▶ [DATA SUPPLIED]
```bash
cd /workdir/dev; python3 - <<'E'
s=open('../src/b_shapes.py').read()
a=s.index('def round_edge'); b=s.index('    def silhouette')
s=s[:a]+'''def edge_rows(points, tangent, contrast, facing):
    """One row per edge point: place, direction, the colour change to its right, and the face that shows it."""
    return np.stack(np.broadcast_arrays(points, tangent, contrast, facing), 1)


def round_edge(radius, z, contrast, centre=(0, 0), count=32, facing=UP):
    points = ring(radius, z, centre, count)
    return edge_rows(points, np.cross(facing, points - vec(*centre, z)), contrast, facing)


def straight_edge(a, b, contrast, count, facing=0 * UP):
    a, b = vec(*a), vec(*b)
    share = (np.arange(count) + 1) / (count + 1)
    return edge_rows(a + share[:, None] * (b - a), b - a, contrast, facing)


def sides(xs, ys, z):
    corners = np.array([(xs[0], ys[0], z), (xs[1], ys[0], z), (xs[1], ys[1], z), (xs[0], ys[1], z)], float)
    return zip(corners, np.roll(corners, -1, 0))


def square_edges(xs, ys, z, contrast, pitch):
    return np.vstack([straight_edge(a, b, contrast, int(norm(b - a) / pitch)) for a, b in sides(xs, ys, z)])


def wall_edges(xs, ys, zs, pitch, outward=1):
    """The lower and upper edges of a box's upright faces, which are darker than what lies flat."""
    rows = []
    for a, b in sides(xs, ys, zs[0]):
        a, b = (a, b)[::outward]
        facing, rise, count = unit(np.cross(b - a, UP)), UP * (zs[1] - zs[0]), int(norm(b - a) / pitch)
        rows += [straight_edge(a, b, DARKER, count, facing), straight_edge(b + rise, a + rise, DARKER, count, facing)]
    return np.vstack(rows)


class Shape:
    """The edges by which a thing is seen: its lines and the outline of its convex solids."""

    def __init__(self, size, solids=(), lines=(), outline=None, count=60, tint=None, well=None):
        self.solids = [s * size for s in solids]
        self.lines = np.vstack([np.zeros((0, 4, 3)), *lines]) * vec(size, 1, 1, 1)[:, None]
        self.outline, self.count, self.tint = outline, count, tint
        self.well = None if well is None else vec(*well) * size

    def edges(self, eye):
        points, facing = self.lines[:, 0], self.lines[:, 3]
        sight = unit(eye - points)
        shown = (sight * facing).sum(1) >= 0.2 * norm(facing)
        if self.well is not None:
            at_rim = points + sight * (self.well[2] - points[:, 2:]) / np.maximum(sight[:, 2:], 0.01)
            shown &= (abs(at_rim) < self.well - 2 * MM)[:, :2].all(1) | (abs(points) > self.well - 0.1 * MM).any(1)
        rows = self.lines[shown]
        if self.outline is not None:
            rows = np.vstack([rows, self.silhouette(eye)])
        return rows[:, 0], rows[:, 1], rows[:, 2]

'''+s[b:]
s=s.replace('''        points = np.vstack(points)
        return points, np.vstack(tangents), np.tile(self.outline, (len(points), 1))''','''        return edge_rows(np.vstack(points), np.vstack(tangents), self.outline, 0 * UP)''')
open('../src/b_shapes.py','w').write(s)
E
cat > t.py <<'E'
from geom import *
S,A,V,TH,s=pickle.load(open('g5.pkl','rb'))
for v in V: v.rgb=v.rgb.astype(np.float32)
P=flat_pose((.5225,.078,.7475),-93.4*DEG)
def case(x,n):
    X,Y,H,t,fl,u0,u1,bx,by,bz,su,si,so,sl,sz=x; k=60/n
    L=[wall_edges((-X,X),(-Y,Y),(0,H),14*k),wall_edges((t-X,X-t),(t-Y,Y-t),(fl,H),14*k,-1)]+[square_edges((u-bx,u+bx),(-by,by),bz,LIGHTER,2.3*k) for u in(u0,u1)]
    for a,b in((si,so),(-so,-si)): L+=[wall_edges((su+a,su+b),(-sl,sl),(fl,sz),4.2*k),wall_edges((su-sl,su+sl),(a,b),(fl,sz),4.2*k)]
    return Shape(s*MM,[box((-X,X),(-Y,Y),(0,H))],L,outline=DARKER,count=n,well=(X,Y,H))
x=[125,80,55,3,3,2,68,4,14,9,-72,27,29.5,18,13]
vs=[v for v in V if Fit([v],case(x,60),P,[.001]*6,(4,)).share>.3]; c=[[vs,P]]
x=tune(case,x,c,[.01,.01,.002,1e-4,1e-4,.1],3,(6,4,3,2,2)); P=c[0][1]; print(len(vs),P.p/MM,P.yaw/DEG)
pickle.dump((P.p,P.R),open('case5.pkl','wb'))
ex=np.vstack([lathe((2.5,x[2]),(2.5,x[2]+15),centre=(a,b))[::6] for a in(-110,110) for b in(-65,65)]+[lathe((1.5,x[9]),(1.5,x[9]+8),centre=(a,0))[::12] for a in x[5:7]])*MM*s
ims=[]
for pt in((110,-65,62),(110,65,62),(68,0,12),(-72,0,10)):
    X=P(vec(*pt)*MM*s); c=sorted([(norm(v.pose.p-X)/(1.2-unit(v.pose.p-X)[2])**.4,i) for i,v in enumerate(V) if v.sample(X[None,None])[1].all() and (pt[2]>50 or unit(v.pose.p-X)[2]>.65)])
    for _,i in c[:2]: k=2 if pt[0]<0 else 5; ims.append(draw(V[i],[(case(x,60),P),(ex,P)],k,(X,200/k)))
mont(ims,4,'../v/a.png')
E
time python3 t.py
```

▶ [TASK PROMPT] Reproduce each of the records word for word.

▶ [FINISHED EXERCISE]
```bash
cd /workdir/dev; python3 - <<'E'
s=open('../src/b_shapes.py').read()
a=s.index('def round_edge'); b=s.index('    def silhouette')
s=s[:a]+'''def edge_rows(points, tangent, contrast, facing):
    """One row per edge point: place, direction, the colour change to its right, and the face that shows it."""
    return np.stack(np.broadcast_arrays(points, tangent, contrast, facing), 1)


def round_edge(radius, z, contrast, centre=(0, 0), count=32, facing=UP):
    points = ring(radius, z, centre, count)
    return edge_rows(points, np.cross(facing, points - vec(*centre, z)), contrast, facing)


def straight_edge(a, b, contrast, count, facing=0 * UP):
    a, b = vec(*a), vec(*b)
    share = (np.arange(count) + 1) / (count + 1)
    return edge_rows(a + share[:, None] * (b - a), b - a, contrast, facing)


def sides(xs, ys, z):
    corners = np.array([(xs[0], ys[0], z), (xs[1], ys[0], z), (xs[1], ys[1], z), (xs[0], ys[1], z)], float)
    return zip(corners, np.roll(corners, -1, 0))


def square_edges(xs, ys, z, contrast, pitch):
    return np.vstack([straight_edge(a, b, contrast, int(norm(b - a) / pitch)) for a, b in sides(xs, ys, z)])


def wall_edges(xs, ys, zs, pitch, outward=1):
    """The lower and upper edges of a box's upright faces, which are darker than what lies flat."""
    rows = []
    for a, b in sides(xs, ys, zs[0]):
        a, b = (a, b)[::outward]
        facing, rise, count = unit(np.cross(b - a, UP)), UP * (zs[1] - zs[0]), int(norm(b - a) / pitch)
        rows += [straight_edge(a, b, DARKER, count, facing), straight_edge(b + rise, a + rise, DARKER, count, facing)]
    return np.vstack(rows)


class Shape:
    """The edges by which a thing is seen: its lines and the outline of its convex solids."""

    def __init__(self, size, solids=(), lines=(), outline=None, count=60, tint=None, well=None):
        self.solids = [s * size for s in solids]
        self.lines = np.vstack([np.zeros((0, 4, 3)), *lines]) * vec(size, 1, 1, 1)[:, None]
        self.outline, self.count, self.tint = outline, count, tint
        self.well = None if well is None else vec(*well) * size

    def edges(self, eye):
        points, facing = self.lines[:, 0], self.lines[:, 3]
        sight = unit(eye - points)
        shown = (sight * facing).sum(1) >= 0.2 * norm(facing)
        if self.well is not None:
            at_rim = points + sight * (self.well[2] - points[:, 2:]) / np.maximum(sight[:, 2:], 0.01)
            shown &= (abs(at_rim) < self.well - 2 * MM)[:, :2].all(1) | (abs(points) > self.well - 0.1 * MM).any(1)
        rows = self.lines[shown]
        if self.outline is not None:
            rows = np.vstack([rows, self.silhouette(eye)])
        return rows[:, 0], rows[:, 1], rows[:, 2]

'''+s[b:]
s=s.replace('''        points = np.vstack(points)
        return points, np.vstack(tangents), np.tile(self.outline, (len(points), 1))''','''        return edge_rows(np.vstack(points), np.vstack(tangents), self.outline, 0 * UP)''')
open('../src/b_shapes.py','w').write(s)
E
cat > t.py <<'E'
from geom import *
S,A,V,TH,s=pickle.load(open('g5.pkl','rb'))
for v in V: v.rgb=v.rgb.astype(np.float32)
P=flat_pose((.5225,.078,.7475),-93.4*DEG)
def case(x,n):
    X,Y,H,t,fl,u0,u1,bx,by,bz,su,si,so,sl,sz=x; k=60/n
    L=[wall_edges((-X,X),(-Y,Y),(0,H),14*k),wall_edges((t-X,X-t),(t-Y,Y-t),(fl,H),14*k,-1)]+[square_edges((u-bx,u+bx),(-by,by),bz,LIGHTER,2.3*k) for u in(u0,u1)]
    for a,b in((si,so),(-so,-si)): L+=[wall_edges((su+a,su+b),(-sl,sl),(fl,sz),4.2*k),wall_edges((su-sl,su+sl),(a,b),(fl,sz),4.2*k)]
    return Shape(s*MM,[box((-X,X),(-Y,Y),(0,H))],L,outline=DARKER,count=n,well=(X,Y,H))
x=[125,80,55,3,3,2,68,4,14,9,-72,27,29.5,18,13]
vs=[v for v in V if Fit([v],case(x,60),P,[.001]*6,(4,)).share>.3]; c=[[vs,P]]
x=tune(case,x,c,[.01,.01,.002,1e-4,1e-4,.1],3,(6,4,3,2,2)); P=c[0][1]; print(len(vs),P.p/MM,P.yaw/DEG)
pickle.dump((P.p,P.R),open('case5.pkl','wb'))
ex=np.vstack([lathe((2.5,x[2]),(2.5,x[2]+15),centre=(a,b))[::6] for a in(-110,110) for b in(-65,65)]+[lathe((1.5,x[9]),(1.5,x[9]+8),centre=(a,0))[::12] for a in x[5:7]])*MM*s
ims=[]
for pt in((110,-65,62),(110,65,62),(68,0,12),(-72,0,10)):
    X=P(vec(*pt)*MM*s); c=sorted([(norm(v.pose.p-X)/(1.2-unit(v.pose.p-X)[2])**.4,i) for i,v in enumerate(V) if v.sample(X[None,None])[1].all() and (pt[2]>50 or unit(v.pose.p-X)[2]>.65)])
    for _,i in c[:2]: k=2 if pt[0]<0 else 5; ims.append(draw(V[i],[(case(x,60),P),(ex,P)],k,(X,200/k)))
mont(ims,4,'../v/a.png')
E
time python3 t.py
```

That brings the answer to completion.